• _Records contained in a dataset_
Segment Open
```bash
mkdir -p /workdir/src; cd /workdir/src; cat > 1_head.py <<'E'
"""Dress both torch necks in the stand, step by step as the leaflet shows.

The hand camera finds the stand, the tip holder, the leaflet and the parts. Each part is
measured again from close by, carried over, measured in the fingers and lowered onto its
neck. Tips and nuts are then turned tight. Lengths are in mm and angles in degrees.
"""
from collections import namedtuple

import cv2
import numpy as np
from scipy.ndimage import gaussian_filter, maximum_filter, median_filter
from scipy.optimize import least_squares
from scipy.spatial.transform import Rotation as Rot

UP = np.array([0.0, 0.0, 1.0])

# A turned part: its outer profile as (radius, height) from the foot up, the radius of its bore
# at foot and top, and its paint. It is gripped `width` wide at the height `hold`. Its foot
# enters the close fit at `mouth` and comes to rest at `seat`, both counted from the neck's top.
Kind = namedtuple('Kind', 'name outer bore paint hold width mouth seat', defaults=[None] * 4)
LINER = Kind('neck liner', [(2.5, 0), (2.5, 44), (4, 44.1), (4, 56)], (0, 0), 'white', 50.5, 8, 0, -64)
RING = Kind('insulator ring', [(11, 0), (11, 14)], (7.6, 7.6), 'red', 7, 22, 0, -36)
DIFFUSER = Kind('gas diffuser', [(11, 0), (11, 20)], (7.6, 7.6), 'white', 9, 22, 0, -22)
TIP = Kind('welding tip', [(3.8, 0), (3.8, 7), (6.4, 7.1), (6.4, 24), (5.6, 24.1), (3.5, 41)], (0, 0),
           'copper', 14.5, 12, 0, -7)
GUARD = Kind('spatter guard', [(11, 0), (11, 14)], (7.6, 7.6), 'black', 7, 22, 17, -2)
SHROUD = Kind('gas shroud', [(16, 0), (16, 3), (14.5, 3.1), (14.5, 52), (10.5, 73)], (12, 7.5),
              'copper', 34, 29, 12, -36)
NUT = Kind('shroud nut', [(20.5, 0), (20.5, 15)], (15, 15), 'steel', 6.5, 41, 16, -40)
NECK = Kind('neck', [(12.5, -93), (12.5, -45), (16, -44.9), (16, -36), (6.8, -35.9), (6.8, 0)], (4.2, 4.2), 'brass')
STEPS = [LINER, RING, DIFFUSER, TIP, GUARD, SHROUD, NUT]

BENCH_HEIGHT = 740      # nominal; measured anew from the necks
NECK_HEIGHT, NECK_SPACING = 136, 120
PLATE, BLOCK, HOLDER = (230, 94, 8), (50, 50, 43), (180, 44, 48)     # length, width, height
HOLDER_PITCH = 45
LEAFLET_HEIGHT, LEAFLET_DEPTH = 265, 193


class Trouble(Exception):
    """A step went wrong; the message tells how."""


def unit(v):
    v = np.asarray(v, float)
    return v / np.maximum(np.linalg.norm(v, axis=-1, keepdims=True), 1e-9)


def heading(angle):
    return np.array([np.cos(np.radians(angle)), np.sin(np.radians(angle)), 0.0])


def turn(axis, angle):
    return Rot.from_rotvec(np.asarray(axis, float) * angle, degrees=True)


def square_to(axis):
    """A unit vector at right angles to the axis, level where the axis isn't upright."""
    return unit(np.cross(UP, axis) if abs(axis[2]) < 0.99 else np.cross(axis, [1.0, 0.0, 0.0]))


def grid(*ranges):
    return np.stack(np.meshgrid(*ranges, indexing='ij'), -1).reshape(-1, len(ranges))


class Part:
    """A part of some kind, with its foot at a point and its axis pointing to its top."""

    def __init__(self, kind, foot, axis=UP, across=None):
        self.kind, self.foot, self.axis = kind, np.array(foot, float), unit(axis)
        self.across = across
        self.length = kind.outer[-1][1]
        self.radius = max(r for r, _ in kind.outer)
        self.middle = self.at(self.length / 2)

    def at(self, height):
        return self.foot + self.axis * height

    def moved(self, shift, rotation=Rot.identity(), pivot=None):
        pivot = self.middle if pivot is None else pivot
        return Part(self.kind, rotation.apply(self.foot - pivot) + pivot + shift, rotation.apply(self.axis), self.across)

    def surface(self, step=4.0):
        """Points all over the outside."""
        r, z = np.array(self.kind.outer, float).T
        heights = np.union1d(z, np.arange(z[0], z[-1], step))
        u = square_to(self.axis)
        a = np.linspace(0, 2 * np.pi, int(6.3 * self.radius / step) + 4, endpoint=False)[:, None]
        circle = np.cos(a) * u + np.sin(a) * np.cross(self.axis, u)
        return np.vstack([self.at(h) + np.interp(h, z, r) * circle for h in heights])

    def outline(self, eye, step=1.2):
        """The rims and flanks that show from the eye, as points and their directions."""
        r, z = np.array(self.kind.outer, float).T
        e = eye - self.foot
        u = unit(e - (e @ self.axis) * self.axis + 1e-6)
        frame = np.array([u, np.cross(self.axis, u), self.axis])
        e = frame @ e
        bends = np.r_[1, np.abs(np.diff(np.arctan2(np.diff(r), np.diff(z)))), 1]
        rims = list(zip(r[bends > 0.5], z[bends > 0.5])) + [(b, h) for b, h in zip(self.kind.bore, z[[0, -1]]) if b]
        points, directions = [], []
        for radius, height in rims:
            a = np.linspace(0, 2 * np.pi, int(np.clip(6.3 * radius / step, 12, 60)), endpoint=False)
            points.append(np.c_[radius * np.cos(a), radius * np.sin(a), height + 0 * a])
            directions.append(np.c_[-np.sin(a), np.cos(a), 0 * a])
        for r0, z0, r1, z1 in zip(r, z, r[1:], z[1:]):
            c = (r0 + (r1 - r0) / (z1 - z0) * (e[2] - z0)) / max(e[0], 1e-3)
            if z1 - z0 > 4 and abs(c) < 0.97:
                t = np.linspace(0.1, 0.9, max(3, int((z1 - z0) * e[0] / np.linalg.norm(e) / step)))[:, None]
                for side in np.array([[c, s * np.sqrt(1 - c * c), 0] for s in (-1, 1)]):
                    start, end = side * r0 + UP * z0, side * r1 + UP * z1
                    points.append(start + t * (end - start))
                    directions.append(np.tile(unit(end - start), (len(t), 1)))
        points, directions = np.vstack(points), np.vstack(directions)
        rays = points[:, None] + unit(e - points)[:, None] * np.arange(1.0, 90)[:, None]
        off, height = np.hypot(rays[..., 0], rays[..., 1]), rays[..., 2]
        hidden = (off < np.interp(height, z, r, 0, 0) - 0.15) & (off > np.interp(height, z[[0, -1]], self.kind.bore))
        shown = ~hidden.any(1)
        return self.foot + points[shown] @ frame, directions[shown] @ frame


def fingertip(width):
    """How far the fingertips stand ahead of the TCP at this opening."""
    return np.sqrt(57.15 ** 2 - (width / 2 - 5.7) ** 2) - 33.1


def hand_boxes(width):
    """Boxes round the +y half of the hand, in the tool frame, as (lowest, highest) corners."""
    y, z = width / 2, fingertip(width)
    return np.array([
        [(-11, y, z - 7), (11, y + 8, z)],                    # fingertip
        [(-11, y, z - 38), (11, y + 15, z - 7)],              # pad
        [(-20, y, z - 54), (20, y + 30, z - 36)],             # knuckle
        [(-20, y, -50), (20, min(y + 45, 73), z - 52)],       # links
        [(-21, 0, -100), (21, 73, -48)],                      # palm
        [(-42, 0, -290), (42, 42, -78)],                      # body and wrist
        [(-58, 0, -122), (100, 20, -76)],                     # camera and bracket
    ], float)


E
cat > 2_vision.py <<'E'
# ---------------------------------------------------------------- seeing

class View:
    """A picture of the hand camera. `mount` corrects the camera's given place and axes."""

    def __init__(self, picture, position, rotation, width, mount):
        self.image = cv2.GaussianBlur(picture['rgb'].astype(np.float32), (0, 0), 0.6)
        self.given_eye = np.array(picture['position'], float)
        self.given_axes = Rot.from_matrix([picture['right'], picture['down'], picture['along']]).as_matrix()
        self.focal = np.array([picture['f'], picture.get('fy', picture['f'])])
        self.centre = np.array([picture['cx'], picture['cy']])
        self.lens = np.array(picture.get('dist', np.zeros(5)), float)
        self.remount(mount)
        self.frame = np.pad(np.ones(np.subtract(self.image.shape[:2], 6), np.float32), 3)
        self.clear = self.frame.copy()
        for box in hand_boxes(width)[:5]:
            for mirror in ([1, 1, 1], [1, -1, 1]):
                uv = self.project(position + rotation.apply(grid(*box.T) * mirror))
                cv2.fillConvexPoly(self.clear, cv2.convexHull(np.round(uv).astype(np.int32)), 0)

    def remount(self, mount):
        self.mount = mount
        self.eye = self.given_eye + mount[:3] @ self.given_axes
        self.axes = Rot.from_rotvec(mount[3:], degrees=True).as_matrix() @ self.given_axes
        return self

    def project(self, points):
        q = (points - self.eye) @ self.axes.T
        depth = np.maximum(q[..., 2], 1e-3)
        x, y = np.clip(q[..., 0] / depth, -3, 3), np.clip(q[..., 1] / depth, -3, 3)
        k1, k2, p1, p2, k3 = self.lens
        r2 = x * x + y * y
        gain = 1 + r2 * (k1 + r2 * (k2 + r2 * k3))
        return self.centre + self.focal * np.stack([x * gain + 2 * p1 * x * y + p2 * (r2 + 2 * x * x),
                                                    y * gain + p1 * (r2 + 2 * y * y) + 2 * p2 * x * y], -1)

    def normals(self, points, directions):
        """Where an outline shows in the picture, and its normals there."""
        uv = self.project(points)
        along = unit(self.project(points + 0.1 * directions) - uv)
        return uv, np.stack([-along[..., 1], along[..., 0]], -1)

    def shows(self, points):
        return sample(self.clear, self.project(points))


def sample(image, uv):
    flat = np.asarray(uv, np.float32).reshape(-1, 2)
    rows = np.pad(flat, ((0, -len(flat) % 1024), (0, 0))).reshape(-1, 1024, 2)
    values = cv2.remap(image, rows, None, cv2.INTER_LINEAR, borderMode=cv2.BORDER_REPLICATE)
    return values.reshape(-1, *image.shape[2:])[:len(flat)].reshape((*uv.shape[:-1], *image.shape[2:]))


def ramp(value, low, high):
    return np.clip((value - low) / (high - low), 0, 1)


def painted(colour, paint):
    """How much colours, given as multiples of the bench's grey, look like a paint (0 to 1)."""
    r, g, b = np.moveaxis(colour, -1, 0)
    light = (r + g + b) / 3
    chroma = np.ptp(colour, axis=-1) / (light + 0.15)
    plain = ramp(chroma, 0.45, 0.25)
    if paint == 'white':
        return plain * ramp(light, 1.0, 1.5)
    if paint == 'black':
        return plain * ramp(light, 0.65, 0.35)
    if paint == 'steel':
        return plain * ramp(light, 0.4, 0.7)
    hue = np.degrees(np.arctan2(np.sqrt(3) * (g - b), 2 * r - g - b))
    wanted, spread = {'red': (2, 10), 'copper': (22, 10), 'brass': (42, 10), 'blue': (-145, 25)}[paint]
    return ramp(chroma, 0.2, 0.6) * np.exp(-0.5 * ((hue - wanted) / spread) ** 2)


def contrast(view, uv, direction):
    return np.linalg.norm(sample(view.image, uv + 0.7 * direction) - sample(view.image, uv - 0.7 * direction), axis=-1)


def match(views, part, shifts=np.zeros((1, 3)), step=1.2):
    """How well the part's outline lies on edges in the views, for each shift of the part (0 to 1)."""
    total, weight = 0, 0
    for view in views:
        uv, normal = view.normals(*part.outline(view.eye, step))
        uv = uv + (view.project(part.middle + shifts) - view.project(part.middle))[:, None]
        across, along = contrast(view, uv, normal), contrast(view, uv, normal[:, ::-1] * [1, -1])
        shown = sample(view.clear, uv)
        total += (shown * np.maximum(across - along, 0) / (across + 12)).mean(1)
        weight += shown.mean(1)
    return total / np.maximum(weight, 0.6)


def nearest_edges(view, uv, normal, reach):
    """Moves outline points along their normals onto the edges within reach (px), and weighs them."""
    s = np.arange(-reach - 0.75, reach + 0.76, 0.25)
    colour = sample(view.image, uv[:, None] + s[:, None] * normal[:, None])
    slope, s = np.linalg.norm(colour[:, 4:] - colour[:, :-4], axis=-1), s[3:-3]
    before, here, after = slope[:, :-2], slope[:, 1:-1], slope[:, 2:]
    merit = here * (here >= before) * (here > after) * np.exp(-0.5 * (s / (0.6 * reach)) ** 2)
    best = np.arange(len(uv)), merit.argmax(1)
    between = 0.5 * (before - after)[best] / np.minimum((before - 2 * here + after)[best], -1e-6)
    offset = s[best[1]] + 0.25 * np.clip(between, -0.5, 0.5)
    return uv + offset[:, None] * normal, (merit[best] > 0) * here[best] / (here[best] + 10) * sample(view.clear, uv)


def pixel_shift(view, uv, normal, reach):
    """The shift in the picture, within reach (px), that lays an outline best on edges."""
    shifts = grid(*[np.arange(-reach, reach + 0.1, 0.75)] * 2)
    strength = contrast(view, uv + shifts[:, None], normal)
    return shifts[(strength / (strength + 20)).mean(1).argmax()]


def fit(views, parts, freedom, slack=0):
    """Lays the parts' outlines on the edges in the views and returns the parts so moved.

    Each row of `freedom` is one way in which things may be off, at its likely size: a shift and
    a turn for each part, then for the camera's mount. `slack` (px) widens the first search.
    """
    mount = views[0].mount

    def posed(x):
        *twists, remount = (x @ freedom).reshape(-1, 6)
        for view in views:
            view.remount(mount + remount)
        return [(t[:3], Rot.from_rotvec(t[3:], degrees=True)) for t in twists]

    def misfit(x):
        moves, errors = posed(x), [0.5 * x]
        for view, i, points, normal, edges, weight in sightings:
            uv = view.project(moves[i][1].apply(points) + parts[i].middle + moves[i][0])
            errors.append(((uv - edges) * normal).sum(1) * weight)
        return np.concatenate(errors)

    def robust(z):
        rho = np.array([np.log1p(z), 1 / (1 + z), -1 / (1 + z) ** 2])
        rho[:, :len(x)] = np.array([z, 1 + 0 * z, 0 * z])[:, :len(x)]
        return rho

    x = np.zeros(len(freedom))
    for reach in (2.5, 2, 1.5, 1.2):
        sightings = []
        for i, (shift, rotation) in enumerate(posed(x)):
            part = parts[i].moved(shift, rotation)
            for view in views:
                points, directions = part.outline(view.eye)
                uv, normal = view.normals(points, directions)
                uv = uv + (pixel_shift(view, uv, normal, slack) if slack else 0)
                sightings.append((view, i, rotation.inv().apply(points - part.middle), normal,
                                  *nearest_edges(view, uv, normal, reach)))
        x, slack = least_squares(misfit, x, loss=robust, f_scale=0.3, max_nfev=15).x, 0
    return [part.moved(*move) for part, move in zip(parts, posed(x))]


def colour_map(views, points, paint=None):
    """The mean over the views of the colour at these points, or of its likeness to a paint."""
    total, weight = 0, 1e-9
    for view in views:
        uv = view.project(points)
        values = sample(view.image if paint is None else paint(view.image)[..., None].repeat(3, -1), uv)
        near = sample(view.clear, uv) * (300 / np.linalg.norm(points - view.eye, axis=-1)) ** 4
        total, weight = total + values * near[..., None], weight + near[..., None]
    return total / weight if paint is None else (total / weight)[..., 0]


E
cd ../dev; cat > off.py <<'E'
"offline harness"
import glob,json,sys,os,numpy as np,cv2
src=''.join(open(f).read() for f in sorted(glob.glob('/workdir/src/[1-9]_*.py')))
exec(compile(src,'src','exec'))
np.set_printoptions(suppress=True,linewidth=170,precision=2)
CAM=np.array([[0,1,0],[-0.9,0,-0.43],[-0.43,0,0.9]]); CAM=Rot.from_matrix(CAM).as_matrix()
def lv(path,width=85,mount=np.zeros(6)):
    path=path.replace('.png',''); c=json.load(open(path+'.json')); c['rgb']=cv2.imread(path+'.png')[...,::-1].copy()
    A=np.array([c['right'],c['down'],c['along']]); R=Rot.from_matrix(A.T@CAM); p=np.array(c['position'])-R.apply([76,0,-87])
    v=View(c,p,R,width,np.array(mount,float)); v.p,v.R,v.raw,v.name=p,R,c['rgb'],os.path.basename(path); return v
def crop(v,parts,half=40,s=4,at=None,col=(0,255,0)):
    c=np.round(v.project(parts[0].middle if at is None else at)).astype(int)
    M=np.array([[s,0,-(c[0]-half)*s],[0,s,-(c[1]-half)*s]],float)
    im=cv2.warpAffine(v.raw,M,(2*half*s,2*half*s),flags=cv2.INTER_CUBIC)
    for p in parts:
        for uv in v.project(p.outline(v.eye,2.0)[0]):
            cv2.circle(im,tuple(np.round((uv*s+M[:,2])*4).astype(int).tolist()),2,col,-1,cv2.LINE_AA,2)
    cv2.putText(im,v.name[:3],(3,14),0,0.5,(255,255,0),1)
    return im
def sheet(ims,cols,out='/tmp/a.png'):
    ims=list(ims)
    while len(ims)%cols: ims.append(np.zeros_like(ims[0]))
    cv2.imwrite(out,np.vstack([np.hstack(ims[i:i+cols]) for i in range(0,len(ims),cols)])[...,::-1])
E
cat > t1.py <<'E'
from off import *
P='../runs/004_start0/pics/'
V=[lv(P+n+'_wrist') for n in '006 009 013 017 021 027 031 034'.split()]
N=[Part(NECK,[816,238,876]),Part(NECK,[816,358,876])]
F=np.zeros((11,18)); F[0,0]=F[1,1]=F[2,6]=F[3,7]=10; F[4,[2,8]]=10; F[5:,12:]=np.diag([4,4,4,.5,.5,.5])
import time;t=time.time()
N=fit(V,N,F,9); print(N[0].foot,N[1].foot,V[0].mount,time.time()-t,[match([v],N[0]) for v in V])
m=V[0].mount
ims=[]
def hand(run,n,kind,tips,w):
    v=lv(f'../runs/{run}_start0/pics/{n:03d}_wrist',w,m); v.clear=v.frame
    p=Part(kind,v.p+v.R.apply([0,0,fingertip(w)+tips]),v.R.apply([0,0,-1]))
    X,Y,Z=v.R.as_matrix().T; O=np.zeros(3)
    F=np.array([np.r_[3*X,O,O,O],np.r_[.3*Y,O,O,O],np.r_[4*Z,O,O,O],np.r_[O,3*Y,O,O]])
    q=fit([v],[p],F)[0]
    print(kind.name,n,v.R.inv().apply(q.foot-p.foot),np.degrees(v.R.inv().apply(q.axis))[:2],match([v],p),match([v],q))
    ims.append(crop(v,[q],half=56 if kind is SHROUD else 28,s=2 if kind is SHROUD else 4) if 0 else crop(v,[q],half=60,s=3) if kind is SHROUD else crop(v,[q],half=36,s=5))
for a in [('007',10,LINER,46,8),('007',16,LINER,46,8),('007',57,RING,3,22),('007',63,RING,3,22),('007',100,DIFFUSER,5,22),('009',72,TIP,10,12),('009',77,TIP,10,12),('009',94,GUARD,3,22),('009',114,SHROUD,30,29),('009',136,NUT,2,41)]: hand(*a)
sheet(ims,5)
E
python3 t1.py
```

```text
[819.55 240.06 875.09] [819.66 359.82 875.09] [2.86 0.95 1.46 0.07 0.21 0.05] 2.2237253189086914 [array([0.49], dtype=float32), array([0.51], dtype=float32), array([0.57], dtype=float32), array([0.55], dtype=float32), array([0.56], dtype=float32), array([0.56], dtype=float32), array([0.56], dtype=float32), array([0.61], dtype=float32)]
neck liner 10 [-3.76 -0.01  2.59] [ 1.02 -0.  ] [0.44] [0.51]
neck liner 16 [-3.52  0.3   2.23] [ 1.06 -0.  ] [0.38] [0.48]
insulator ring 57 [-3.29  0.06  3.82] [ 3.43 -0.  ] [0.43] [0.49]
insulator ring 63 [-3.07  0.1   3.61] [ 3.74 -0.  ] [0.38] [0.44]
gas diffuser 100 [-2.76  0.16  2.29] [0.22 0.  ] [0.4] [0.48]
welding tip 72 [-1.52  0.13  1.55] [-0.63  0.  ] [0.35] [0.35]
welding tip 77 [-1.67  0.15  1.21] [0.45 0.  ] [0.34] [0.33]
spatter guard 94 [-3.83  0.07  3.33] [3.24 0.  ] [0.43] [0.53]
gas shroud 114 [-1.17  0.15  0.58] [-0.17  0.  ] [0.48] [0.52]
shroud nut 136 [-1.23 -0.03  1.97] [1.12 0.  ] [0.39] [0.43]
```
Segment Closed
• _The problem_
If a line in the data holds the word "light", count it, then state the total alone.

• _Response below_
5